The Chinese coffee startup recently announced its plan to raise up to US$510 million in their US IPO.
Should Luckin Coffee acquire the funds it needs in its IPO, it will need to rethink its “high expenditure” on advertising and marketing which may be unsustainable, according to Fitch Solutions.
The market insights company noted that sales and marketing for the Chinese coffee startup makes up the bulk of its operating expenses, accounting for 45% and 31% of total operating expenses in the period of inception to December 2017 and FY18 (ending December 2018) respectively.
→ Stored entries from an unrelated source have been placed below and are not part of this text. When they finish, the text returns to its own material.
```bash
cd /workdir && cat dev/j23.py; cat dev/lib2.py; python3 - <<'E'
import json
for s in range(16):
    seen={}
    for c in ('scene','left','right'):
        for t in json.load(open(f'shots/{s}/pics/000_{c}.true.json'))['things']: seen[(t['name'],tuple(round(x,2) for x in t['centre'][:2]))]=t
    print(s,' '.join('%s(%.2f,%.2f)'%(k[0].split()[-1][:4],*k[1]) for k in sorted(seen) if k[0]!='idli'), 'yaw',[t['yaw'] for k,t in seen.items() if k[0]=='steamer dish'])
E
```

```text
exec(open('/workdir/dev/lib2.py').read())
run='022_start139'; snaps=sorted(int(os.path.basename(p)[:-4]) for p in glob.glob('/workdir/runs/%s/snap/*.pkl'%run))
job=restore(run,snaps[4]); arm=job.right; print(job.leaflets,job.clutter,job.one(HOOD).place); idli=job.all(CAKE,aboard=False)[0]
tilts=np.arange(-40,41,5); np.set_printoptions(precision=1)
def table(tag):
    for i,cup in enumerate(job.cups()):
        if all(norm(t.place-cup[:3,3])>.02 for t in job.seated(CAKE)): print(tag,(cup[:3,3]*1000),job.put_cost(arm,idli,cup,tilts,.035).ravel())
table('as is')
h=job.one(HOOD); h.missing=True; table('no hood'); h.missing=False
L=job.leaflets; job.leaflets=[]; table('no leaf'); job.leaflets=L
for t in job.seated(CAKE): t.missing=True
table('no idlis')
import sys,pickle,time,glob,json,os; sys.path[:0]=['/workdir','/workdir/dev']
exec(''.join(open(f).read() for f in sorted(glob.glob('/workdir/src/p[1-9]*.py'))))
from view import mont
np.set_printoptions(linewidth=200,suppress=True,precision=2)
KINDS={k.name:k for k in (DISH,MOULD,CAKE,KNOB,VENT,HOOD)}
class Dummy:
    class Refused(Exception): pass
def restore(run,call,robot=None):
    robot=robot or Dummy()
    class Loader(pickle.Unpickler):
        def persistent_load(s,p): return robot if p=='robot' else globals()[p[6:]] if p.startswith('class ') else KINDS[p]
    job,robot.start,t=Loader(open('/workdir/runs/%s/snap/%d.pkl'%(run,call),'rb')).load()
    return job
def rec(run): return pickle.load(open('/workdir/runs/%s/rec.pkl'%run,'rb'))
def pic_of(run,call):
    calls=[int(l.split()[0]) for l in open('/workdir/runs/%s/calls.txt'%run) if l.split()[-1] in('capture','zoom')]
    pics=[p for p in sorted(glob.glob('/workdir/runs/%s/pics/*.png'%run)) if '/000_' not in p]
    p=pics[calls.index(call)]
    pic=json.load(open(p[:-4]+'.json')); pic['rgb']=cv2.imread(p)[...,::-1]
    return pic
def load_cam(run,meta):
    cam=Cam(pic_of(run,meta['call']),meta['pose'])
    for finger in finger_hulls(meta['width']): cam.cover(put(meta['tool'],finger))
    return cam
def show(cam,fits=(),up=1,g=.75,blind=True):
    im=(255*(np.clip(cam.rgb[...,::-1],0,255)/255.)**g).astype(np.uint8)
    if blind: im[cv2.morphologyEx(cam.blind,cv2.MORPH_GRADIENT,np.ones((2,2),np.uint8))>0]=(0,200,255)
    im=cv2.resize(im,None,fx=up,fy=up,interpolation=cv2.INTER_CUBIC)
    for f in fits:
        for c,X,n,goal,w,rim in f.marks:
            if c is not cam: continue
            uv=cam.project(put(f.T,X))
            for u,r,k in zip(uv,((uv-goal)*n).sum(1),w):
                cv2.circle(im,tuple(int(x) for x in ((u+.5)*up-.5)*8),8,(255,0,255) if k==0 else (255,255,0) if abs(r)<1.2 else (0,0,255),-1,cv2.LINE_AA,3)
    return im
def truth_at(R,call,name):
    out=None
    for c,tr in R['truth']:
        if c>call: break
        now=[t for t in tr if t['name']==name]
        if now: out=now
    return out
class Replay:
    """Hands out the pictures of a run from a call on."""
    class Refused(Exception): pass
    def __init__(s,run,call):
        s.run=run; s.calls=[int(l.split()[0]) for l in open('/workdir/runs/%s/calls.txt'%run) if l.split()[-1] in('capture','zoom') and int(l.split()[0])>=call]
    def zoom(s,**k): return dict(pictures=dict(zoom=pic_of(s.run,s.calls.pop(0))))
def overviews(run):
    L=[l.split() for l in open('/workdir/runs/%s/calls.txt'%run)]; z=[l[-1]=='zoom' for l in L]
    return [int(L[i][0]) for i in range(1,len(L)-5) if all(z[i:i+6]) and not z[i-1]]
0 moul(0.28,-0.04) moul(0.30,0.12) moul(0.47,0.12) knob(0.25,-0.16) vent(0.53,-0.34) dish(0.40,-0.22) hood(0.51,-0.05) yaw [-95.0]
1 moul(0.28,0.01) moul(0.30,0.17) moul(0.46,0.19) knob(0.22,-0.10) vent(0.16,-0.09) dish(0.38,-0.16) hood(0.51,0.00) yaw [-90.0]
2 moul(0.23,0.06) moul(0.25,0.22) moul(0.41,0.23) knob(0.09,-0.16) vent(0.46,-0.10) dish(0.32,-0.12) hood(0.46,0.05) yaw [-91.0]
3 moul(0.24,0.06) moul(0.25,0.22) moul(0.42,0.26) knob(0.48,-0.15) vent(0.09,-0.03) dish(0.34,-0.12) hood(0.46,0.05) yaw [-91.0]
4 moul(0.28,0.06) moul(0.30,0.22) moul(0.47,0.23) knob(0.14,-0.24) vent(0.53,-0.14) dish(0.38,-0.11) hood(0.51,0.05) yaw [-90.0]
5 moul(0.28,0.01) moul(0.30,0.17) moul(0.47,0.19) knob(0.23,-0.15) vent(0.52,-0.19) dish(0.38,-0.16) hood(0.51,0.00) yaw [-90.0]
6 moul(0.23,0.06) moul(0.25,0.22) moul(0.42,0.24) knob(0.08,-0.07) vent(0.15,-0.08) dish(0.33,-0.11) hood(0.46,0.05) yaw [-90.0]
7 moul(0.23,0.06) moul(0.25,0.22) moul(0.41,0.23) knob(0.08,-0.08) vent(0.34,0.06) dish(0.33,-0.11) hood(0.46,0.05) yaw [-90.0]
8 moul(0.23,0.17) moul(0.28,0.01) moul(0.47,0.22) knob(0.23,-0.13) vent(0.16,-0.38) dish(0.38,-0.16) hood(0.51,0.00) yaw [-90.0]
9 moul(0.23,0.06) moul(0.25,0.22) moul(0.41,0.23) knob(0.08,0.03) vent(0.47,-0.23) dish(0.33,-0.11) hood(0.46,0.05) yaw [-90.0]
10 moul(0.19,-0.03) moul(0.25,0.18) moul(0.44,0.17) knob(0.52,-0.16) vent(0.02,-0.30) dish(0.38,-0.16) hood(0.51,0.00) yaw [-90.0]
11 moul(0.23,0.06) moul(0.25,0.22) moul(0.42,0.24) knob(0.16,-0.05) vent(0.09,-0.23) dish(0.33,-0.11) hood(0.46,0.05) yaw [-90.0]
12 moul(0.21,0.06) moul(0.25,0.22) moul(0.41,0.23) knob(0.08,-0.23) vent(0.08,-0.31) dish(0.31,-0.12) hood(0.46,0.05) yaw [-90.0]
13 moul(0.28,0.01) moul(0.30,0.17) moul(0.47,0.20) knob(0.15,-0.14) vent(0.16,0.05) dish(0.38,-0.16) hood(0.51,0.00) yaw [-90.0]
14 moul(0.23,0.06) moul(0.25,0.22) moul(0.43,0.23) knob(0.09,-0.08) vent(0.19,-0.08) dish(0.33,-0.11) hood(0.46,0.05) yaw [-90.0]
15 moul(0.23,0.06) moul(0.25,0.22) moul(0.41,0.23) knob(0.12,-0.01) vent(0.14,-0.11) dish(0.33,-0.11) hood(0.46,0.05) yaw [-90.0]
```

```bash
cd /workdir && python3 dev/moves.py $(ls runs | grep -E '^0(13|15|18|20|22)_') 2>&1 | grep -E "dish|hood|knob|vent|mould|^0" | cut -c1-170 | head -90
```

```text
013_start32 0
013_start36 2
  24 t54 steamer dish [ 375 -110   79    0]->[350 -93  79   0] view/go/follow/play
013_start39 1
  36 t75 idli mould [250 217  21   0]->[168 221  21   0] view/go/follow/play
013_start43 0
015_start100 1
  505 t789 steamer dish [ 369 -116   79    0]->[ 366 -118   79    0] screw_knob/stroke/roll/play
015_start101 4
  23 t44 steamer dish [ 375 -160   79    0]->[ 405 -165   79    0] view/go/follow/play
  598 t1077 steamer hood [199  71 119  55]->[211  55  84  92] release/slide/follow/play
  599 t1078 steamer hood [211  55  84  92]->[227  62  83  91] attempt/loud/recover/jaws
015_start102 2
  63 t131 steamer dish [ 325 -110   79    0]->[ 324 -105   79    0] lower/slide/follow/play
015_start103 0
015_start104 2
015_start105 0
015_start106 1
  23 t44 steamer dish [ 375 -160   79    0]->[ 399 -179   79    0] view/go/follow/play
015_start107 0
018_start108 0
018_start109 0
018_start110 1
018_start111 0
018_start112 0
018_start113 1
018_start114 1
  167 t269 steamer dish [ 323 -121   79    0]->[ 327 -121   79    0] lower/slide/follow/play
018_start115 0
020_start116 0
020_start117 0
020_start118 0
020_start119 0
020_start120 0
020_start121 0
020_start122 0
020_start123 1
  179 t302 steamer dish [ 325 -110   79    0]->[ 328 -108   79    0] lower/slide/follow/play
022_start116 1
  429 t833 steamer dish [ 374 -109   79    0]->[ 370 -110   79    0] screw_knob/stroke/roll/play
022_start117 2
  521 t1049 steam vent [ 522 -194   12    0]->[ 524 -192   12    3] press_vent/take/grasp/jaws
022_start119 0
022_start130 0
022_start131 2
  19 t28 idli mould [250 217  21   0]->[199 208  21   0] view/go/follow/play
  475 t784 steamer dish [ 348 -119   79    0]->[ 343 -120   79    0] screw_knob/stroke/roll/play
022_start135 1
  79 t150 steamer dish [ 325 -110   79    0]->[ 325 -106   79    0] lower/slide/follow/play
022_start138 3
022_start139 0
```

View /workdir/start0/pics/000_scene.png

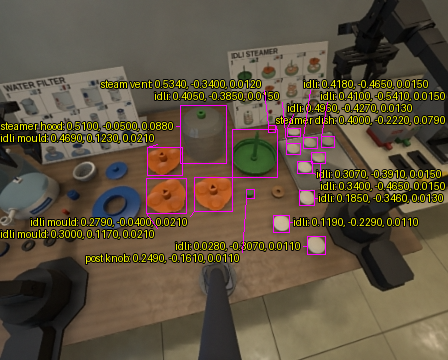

“The heavy discounts and promotions do well to initially attract customers but the model does little to help Luckin Coffee maintain its consumer base. Indeed, the number of new transacting customers fell from 6.5m in Q418 (ending December 2018) to 4.3m in Q119 (ending March 2019),” Fitch Solutions explained.
Viewed as Starbucks’s main rival in China, Luckin Coffee is reportedly seeking to raise US$510 million in its US initial public offering (IPO) led by Credit Suisse Group, Morgan Stanley, CICC and Haitong International. The coffee chain also revealed that it expects to offer 34.5mn shares in its IPO at a price range of US$15-US$17.
Luckin Coffee's selling point is its affordability, brought about by discount offers, and convenience resulting from its strategic pick-up locations in China.
Despite Chinese consumers historically favouring tea to coffee, Fitch Solutions forecast coffee sales per capita to expand by 70% between 2019 and 2023, reaching US$11.1 in 2023 up from USD6.5 in 2019.
“Due to growing affluence and demand among young adult consumers (20-39 years) who are adopting more western consumption habits, the popularity of coffee is growing rapidly,” Fitch said.